Comic Book Reviews -- Maus I & II (1992)

Jul 18, 2006 15:28

Author: Art Spiegelman







Before anyone says it, no I'm not combining these two in the same review as a cop out, but because they're meant to be read back to back as if one book, so they should be reviewed together as if one book.

That out of the way, I'm guessing everybody here knows about this one thing called the Holocaust leading to millions of Jews being murdered. Even though we know, sometimes more than enough, about the major historical event, we never stop watching movies, television specials, or reading books and novels about it. Art Spiegelman has taken a little bit of a different approach to the Holocaust, by creating a story that's not directly about the concentration camps, and also presents it in the form of a comic book, which to my knowledge has not been done often (or at all). Whereas in movies like Schindler's List we get vivid, gruesome images of the Jews being slaughtered or starved, the drawings in Maus leave more up to the imagination, which works well based upon what we know happened. Now, I know someone's bound to point out that Schindler's List was made after these comic books, but the point remains the same with whatever movie or television program you want to use. Also, another brilliant touch is the portrayal of humans as animals, with the Jews being rats and the Germans being cats. So the symbolic cat vs. mouse theme works, but it's also part of Spiegelman's implication of the Nazi propaganda telling Germans how the Jews are like rats in that they spread disease, and must be exterminated.

The storyline for Maus works well because of the layering. We get a story inside of a story inside of a story. Art Spiegelman the author makes Artie Spiegelman the mouse, visiting his father Vladek Spiegelman (whom I believe was a real life survivor of the Holocaust, hence the motive to write the comic books) to record a eye witness account of the Holocaust. Then we get the reaccounting of events from Vladek, starting in Maus I with Vladek meeting Anja, Artie's mother, and Vladek's involvement in World War II as a solider and eventuall as a prisoner of war. Within that we get the story of Artie and his wife Francoise trying to help Vladek survive the terror even decades after it has happened, but at the same time survive with the guilt they feel for not being supportive enough. That can sound complicated reading about it but it is actually very easy to follow, well mostly because of the nature of comic books and visual reading. Regular comic book fans as well as nonregulars should appreciate the layering of the stories in both books, as it helps the pacing of the story and also add enough complexity instead of straight up memoirs of a Holocaust survivor.

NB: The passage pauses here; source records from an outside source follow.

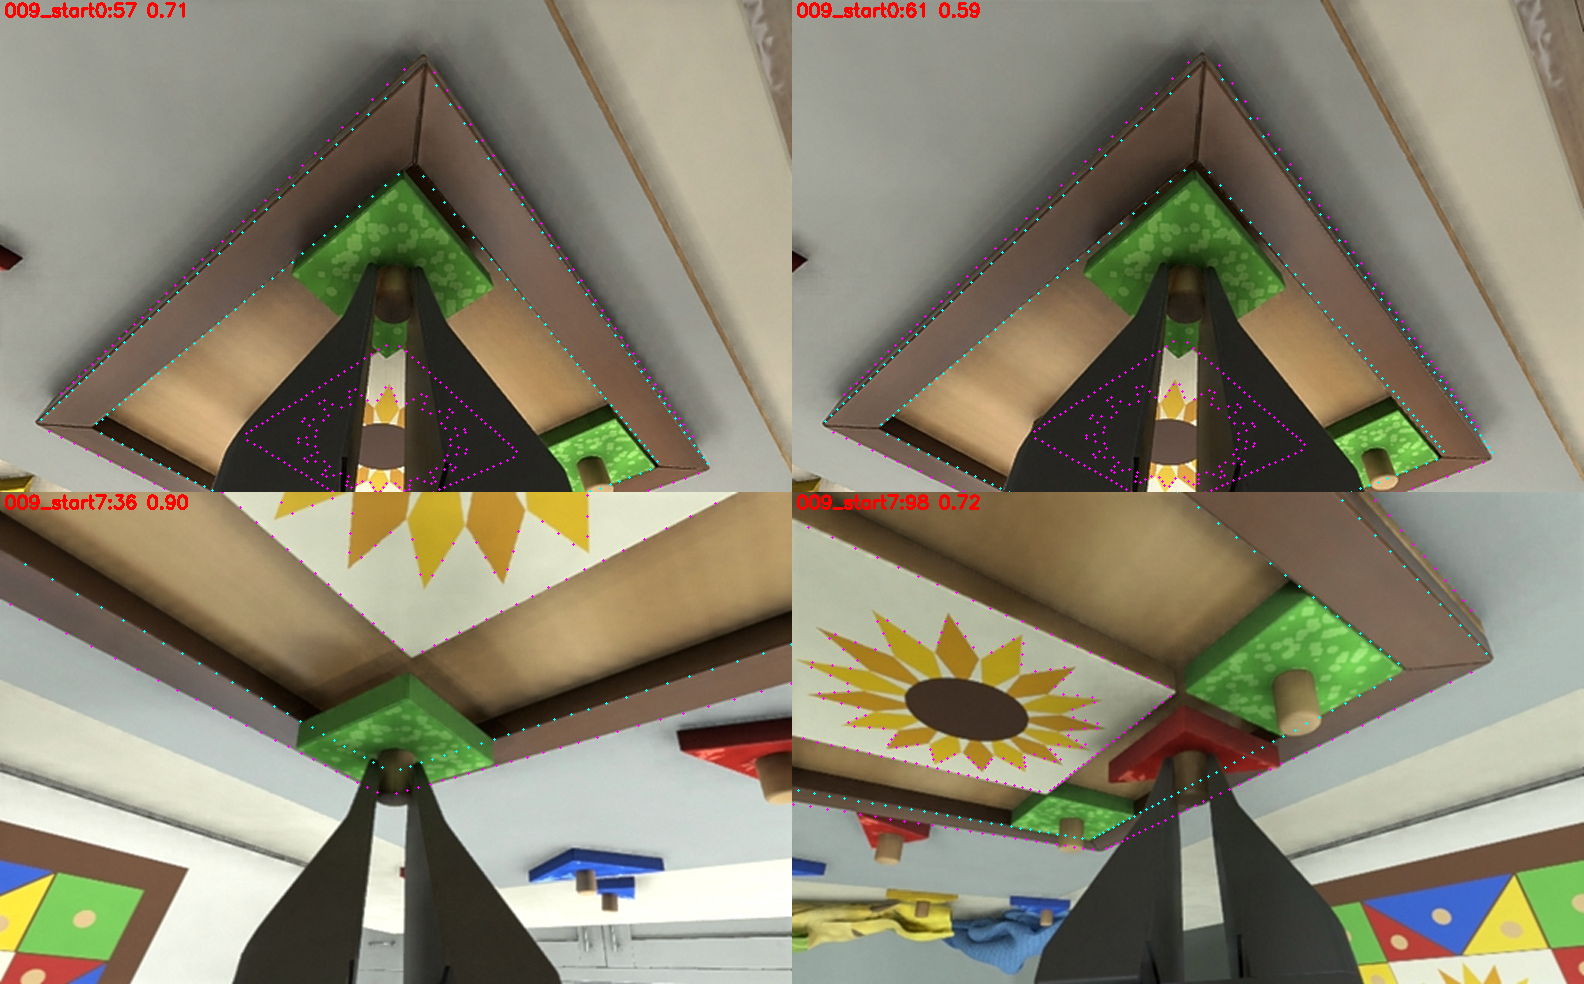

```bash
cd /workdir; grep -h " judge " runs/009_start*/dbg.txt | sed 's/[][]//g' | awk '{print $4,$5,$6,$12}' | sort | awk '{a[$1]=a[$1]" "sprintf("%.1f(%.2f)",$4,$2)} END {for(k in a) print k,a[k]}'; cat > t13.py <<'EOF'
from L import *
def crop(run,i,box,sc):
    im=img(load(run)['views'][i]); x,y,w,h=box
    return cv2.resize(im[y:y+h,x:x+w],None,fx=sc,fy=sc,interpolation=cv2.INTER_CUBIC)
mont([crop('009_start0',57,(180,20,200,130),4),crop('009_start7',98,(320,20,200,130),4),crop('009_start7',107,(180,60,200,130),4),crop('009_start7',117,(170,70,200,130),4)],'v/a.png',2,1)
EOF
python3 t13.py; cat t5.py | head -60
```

So Maus I "ends" so to speak in the middle of Vladek's story and Maus II gets to more of the actual violence and more vivid tellings of the living conditions in Auschwitz and Auschwitz II (Birkenau). Maus I serves more of an introduction to how Vladek still keeps the Holocaust near in his mind, and unfortunately uses it to pull sympathy from people to his advantage. Scenes such as this when we see him negotiate grocery prices (a single box of cereal for crying out loud) humanizes the aftermath of the Holocaust. Survivors of the major tragedy deserve to have sympathy from people around the world, but the story of Vladek shows sympathy isn't a right. Vladek even holds prejudice of his own, so later in Maus II we see that even after all the horrible events he's suffered through, Vladek has a bad side as well, yet he's blind to it. It's a hard fact to accept, but it exists. Vladek is still an overall good person (or so we want to believe) even if he has his little quirks like saving all the money he can and constantly complains about his wife yet does nothing about it. The actual story of surviving the Holocaust holds lots of emotion in it, but the real moral of the story lays in the most outside narrative, with Francoise and Artie surviving the aftermath with Vladek.

So even though we may know more than we care to about the Holocaust, no abundance of knowledge devalues the quality of work of Maus. It offers new insight to the survivors of the Holocaust and is more than just another tragic story of Jews being persecuted for something they haven't done. The story of Vladek in the camps still should hold your attention due to the real first hand account being incorporated into it, but don't expect Maus to be simply a story about Nazi Germany.